O conceito de bem-estar animal foi, em seu início, estabelecido dentro de parâmetros de natureza muito ampla e de aspectos pouco científicos e, portanto, de difícil aceitação por países produtores. Países escandinavos, seguidos pela França, foram os primeiros a adotar conceitos mais pragmáticos de bem-estar e delinear as normas para criação de animais. Nos Estados Unidos, onde a produção de animais é uma atividade eminentemente econômica, não tendo foco substancial nos problemas éticos, a adoção do conceito de bem-estar está estreitamente vinculada com os requisitos demandados pelo mercado exterior. Isso também vem ocorrendo no Brasil.

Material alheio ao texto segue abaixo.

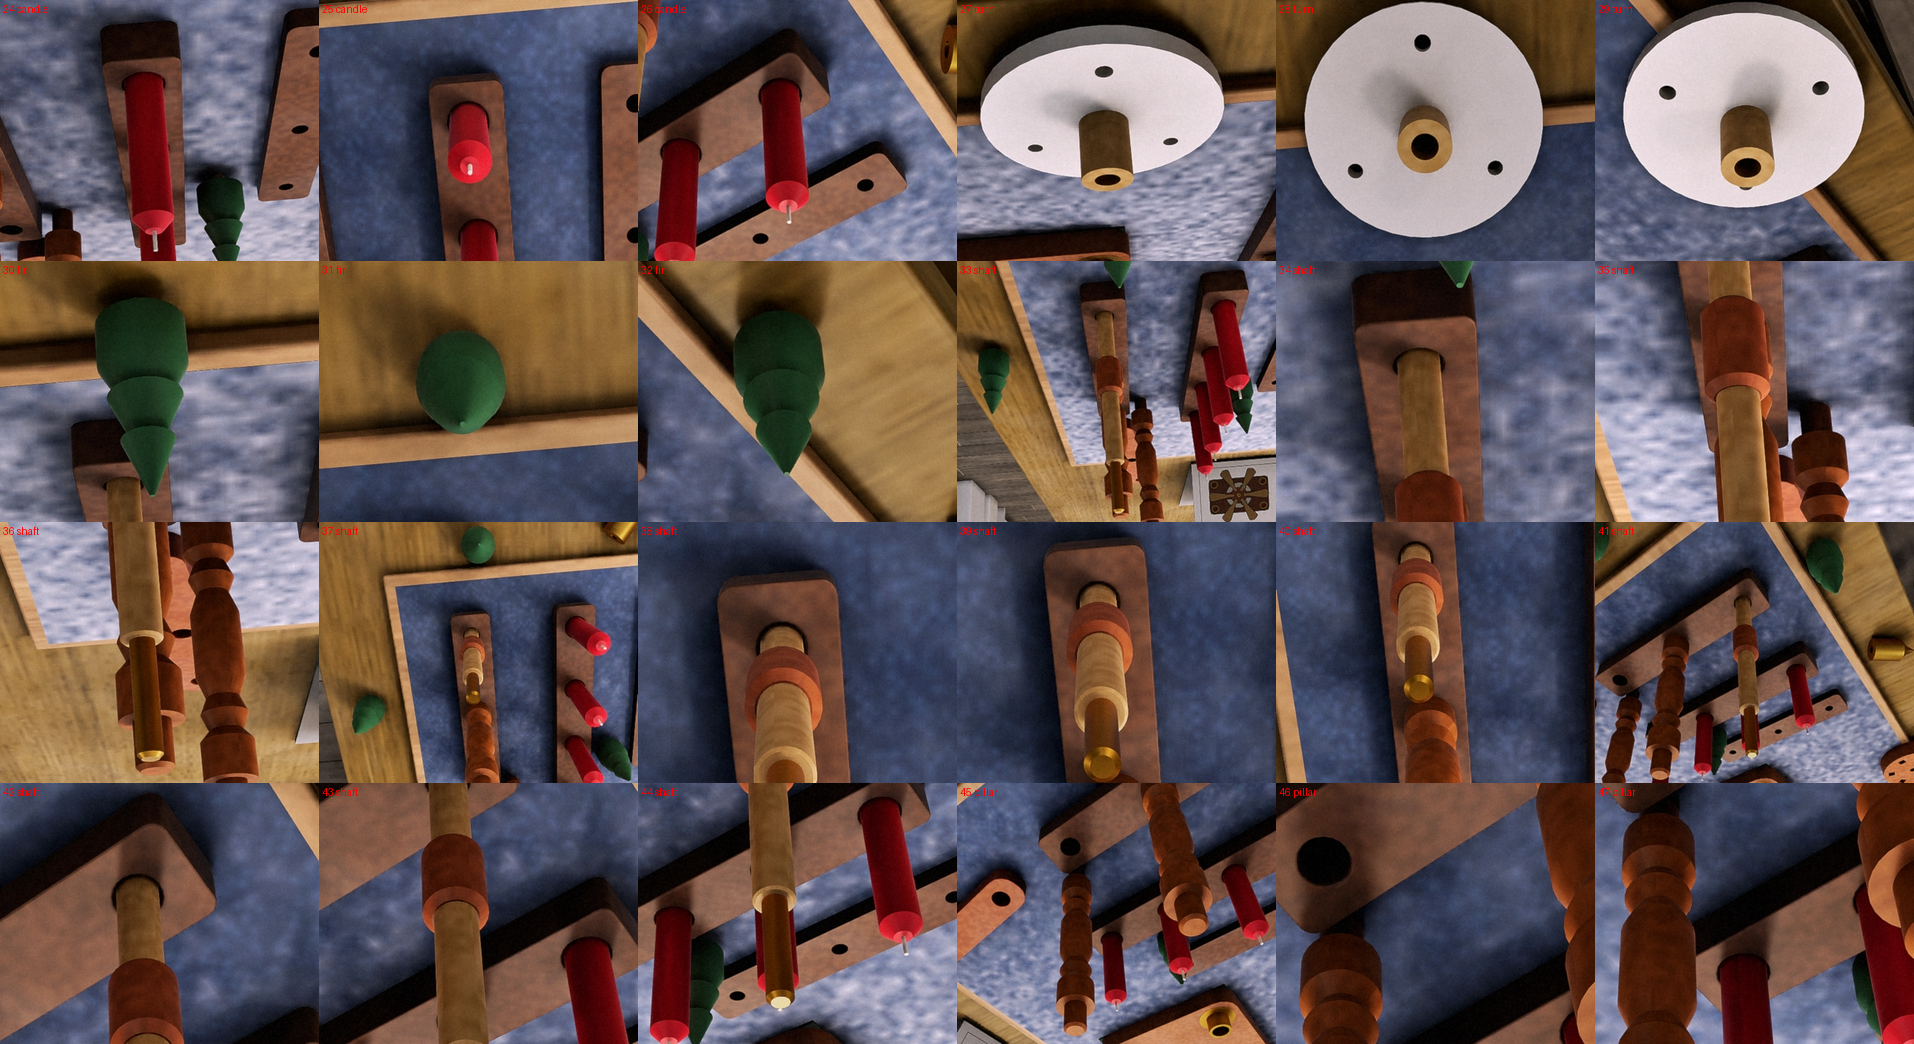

Dentro da produção de aves, o setor mais criticado é, sem dúvidas, a criação de poedeiras, onde a questão da densidade de aves por gaiola é freqüentemente colocada em caráter de agressão e crueldade. Na União Européia a prática de criação de poedeiras livres inicialmente foi adotada, sem sucesso econômico, e hoje se busca uma solução intermediária, definida como “livre dentro de galpões”, que já vem sendo praticada com sucesso por produtores de vários países. Por outro lado, algumas práticas de manejo julgadas normais, são também questionadas por especialistas da área, como, por exemplo, a apara do bico que, quando inadequada ou mal feita (seja por inabilidade do tratador ou ineficiência do equipamento) pode provocar sangramento excessivo ou mesmo queimaduras no bico, constituindo uma atitude potencial de agressão às aves (Christensen,1984, Duncan, 1992, e Dunayer, 2001).

O fato é que o conceito de que o animal está “sentindo alguma coisa”, não se traduz necessariamente em uma experiência similar em humanos, onde estaria implícito o sentimento de frustração, medo, ou mesmo de dor. A apara do bico em frangos de corte, por exemplo, é comprovadamente uma atitude de manejo que reduz o canibalismo e minimiza o estresse social, enquanto reduz a mortalidade em fase de criação de poedeiras. Já se conseguiu provar cientificamente que, no tocante à nutrição, não há prejuízo para aves debicadas.

Para a definição do bem-estar animal é sugerido um perfil de cinco liberdades que devem ser atendidas: liberdade psicológica (de não sentir medo, ansiedade ou estresse), liberdade comportamental (de expressar seu comportamento normal), liberdade fisiológica (de não sentir fome ou sede), liberdade sanitária (de não estar exposto a doenças, injúrias ou dor), liberdade ambiental (de viver em ambientes adequado, com conforto).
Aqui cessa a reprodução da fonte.